Hinter seinem Rücken tuscheln die Kollegen – der Küchenhelfer Florian R. (19) ist ihnen zu langsam. Erst drei Monate lang arbeitet er im Rahmen des Bundes-Freiwilligen-Dienstes (Bufdi) im Penzberger AWO-Kindergarten, da droht ihm schon die Kündigung. Angeblich sind seine Leistungen schlecht. Als ihn dann noch seine Küchenchefin kritisiert, tickt er aus. Vor der Jugendkammer des Landgerichts München II gab er am Montag zu, Anneliese K. (50) von hinten attackiert zu haben. „Ich hab das Geschirrtuch in den Händen zusammengerollt und es ihr um den Hals gelegt.“

Beim Kartoffelschälen brennen Florian R. am 10. Dezember 2012 alle Sicherungen durch. „So geht das nicht, mach schneller“, soll die Küchenchefin gesagt haben. „Ich hab mich als Versager gefühlt, wurde ungerecht behandelt“, gibt Florian R. an. Kritik steckt er schlecht weg – stattdessen will er Rache, weil Anneliese K. ihn für andere Aufgaben einteilt.

Als sie ihm den Rücken zuwendet, stranguliert Florian R. sie mit dem gerollten, etwa 75 Zentimeter langen Tuch. Rasend vor Wut drückt der gelernte Bäcker ihr beide Ellenbogen in den Rücken, um eine Hebelwirkung zu erzielen. Anneliese K. will um Hilfe rufen, doch aus ihrem Hals kommt nur noch ein lautes Quieken. In Todesangst schafft es die 50-Jährige, ihren Peiniger in Richtung Küchentür zu schieben – vom Besprechungsraum nebenan hören drei Kolleginnen die spitzen Schreie. Sie versuchen, den Bufdi mit aller Kraft von Anneliese K. wegzureißen. Doch sie schaffen es nicht: Florian R. hat das Tuch um die Handgelenke gebunden – er will sie töten. Doch es gelingt ihm nicht. Der Angriff setzt ihn selbst so sehr unter Stress, dass er durch einen Krampfanfall zusammenbricht. Noch heute leidet sein Opfer an einer traumatischen Belastungsstörung.

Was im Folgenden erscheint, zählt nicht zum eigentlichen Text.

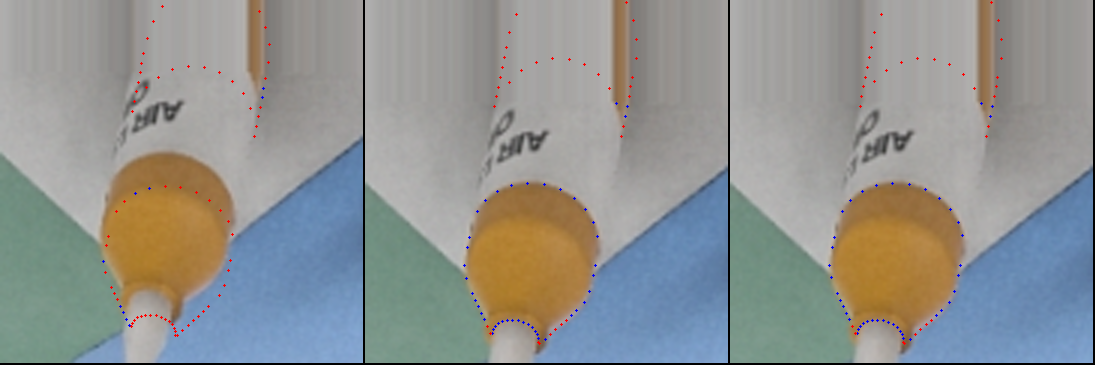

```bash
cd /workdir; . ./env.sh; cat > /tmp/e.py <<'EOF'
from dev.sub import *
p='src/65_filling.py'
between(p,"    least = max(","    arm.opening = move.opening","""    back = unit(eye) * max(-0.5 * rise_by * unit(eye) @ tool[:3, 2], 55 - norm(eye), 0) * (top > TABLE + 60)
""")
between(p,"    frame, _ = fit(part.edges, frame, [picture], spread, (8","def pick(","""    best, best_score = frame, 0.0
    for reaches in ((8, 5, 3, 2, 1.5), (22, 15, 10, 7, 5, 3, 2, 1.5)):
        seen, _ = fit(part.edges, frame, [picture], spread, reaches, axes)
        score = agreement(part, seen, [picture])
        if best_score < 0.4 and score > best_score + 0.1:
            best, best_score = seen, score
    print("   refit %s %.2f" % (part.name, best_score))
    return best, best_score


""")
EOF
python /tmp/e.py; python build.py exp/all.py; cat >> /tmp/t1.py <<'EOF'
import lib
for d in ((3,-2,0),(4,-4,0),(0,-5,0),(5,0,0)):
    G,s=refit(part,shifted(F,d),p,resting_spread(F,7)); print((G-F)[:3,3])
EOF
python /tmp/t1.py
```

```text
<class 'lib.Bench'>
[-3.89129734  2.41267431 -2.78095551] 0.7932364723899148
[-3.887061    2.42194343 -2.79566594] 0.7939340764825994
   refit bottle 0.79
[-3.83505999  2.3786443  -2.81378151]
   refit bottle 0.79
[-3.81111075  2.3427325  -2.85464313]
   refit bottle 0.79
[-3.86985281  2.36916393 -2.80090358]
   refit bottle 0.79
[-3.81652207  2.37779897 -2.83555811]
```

Kaum zu glauben, dass Florian R. zu solch roher Gewalt fähig ist: Seine Stimme ist zart, die Gesichtszüge weich wie die eines Buben. Eine Freundin hat er nicht, Ablenkung findet er an der Spielekonsole – bis zu acht Stunden täglich. „Ich weiß nicht, was in mich gefahren ist – ich hatte die Kontrolle verloren. Da war viel angestaute Wut. Es tut mir unendlich leid“, sagt er vor Gericht. Ihm drohen nach Jugendstrafrecht bis zu zehn Jahre Haft. Der Prozess dauert an.